The adoption statistics from the Central Adoption Resource Authority (CARA) show the number of in-country adoptions decreased from 5693 in 2010 to 3374 in 2018-19.

The government is well aware of it, and leaving an option open in the form of altruistic surrogacy could actually be seen as its way of not ruffling feathers on one hand but at the same time tilting the balance towards adoption.

If anything, it is a very twisted way of encouraging adoption.

In such a scenario, people may actually give adoption a serious thought, and that’s how it should ideally be. And talking of altruism, what can be better than providing a home to an orphan.

However, the actual change may not be overnight, as warming up to the idea of adoption in a country that is obsessed with its own flesh and blood, could take years as it would need a complete overhauling of people’s mindset.

The need is to generate adequate awareness and have a system in place that makes adopting a child easier than what it is now.

“The wait is super long; some I know have been waiting for a year to adopt a child. It will not encourage adoption as there is a huge difference between adoption and surrogacy. Plus, where is the evidence that banning commercial surrogacy encourages people to go for adoption. Is this policy based on evidence or are they trying to generate evidence through this policy,” said Poonam Muttreja, executive director, Population Foundation of India.

“People should be given a choice as it is a personal matter. People who wish to adopt a child will do so purely out of choice. While I support the intent of the government, which is right, the method is wrong. It’s so anti-single people,” she adds.
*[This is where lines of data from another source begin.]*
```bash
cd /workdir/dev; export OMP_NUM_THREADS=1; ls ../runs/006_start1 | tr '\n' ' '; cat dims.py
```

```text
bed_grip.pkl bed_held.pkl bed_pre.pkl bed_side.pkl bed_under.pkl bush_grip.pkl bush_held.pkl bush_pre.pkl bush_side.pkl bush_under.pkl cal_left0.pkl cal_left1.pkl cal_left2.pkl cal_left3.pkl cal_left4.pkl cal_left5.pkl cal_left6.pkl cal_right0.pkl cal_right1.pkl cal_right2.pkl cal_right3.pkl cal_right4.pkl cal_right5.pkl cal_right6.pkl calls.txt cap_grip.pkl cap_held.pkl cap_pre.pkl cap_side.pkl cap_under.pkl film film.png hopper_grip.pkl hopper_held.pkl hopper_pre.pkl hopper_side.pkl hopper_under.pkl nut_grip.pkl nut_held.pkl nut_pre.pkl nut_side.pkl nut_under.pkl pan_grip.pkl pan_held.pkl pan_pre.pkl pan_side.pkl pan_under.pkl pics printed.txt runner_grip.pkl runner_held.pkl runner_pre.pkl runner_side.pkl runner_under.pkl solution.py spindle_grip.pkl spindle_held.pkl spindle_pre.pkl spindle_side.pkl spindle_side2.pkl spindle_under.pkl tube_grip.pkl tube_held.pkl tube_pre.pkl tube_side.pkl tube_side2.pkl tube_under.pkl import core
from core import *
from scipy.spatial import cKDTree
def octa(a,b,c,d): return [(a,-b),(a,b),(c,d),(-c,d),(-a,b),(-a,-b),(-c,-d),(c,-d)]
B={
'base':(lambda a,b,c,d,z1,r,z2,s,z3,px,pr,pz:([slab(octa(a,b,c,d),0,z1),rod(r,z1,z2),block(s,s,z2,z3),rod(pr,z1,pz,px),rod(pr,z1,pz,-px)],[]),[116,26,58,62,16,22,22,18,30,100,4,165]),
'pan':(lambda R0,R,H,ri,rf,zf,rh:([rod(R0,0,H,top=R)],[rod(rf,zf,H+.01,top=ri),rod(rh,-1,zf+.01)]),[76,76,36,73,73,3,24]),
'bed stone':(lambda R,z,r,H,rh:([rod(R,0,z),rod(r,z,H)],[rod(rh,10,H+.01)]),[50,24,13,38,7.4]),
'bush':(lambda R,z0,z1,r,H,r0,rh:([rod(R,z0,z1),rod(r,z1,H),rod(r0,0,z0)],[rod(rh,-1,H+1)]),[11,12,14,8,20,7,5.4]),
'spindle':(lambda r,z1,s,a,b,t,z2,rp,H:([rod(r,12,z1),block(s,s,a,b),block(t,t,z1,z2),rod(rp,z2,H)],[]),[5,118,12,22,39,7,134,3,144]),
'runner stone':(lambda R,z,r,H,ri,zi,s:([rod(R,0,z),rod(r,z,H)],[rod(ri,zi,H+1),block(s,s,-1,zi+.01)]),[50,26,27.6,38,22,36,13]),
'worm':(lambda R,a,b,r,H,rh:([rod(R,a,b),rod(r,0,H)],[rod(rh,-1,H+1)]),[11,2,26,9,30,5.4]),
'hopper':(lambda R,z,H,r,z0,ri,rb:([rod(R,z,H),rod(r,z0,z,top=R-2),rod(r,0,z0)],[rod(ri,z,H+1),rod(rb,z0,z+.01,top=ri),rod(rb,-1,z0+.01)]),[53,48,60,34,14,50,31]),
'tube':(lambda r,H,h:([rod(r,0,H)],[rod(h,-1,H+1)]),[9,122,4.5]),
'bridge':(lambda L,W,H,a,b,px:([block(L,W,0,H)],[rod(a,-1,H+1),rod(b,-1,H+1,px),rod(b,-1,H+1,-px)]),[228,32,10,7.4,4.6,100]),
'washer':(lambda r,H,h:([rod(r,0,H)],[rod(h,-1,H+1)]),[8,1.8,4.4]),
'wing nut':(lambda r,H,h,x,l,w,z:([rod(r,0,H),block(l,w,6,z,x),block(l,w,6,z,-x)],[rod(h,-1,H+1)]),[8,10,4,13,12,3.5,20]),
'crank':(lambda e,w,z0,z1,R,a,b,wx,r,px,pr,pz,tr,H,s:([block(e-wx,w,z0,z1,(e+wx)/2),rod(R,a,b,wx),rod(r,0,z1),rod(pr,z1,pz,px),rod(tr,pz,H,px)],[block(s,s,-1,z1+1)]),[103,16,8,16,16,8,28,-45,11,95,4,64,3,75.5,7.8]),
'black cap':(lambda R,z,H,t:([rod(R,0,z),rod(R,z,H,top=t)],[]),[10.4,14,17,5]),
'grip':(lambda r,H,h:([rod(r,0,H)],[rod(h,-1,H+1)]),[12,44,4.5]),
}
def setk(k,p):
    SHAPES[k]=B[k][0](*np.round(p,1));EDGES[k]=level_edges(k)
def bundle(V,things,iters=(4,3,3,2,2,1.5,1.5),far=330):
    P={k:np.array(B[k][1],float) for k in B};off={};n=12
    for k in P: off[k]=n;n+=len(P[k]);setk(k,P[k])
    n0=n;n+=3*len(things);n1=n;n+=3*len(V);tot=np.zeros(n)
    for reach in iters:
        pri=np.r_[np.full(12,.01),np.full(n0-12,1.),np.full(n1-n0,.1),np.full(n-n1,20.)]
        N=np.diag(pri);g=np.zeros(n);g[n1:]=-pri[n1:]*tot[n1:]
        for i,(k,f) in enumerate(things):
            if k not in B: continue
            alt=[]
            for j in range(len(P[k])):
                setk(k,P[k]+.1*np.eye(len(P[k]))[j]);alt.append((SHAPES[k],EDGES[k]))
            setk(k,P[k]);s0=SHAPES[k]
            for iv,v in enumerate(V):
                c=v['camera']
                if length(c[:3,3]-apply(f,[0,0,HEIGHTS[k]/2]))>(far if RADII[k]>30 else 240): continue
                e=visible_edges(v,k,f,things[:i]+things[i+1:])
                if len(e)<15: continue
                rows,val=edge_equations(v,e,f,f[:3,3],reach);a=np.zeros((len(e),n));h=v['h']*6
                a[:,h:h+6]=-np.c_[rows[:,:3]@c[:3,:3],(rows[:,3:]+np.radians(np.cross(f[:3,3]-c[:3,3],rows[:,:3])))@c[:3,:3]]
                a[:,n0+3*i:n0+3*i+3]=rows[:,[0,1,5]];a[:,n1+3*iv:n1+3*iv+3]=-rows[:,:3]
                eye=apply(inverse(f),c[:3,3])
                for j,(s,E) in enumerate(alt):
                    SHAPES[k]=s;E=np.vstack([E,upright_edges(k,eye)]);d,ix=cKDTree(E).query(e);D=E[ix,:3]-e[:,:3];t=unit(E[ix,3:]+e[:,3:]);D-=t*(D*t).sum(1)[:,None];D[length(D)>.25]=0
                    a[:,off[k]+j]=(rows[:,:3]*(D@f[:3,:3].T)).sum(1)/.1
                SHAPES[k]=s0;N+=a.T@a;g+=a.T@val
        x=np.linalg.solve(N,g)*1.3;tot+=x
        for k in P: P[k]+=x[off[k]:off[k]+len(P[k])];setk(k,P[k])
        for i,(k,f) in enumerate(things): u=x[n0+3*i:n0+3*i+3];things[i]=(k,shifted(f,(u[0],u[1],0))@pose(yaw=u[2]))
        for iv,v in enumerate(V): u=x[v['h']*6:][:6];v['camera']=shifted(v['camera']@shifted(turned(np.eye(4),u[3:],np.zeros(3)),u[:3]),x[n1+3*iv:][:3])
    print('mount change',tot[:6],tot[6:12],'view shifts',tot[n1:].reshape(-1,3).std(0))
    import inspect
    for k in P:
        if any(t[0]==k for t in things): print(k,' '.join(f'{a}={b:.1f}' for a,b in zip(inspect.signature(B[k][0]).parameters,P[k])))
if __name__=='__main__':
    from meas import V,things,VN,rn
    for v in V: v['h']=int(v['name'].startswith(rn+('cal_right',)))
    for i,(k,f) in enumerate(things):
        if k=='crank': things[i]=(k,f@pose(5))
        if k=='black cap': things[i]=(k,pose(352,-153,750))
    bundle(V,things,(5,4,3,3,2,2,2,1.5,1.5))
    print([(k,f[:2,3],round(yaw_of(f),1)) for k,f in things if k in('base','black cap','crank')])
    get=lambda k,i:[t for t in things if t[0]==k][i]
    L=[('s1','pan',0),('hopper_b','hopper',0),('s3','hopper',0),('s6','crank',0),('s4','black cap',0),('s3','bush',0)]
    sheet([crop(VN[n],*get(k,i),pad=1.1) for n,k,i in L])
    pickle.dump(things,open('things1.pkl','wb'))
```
Banning commercial surrogacy could actually drive people abroad for treatment as there are many countries offering commercial surrogacy, albeit at a higher price.

“Not just people even many of friends, who are practising specialists, are considering moving their work out of India when they look at clauses where a slight clerical error can lead you to jail because it would be a non-bailable offence. These kinds of discussions are already on among our fraternity,” said Dr Sachdev Gour.

Going forward, how feasible will offering surrogacy services be in India, will somewhat depend on the rules that the states frame and how it is implemented. It can only be hoped that more thought is put into the entire process at the state level so that what’s meant to bring joy for certain people doesn’t end up being a harrowing experience.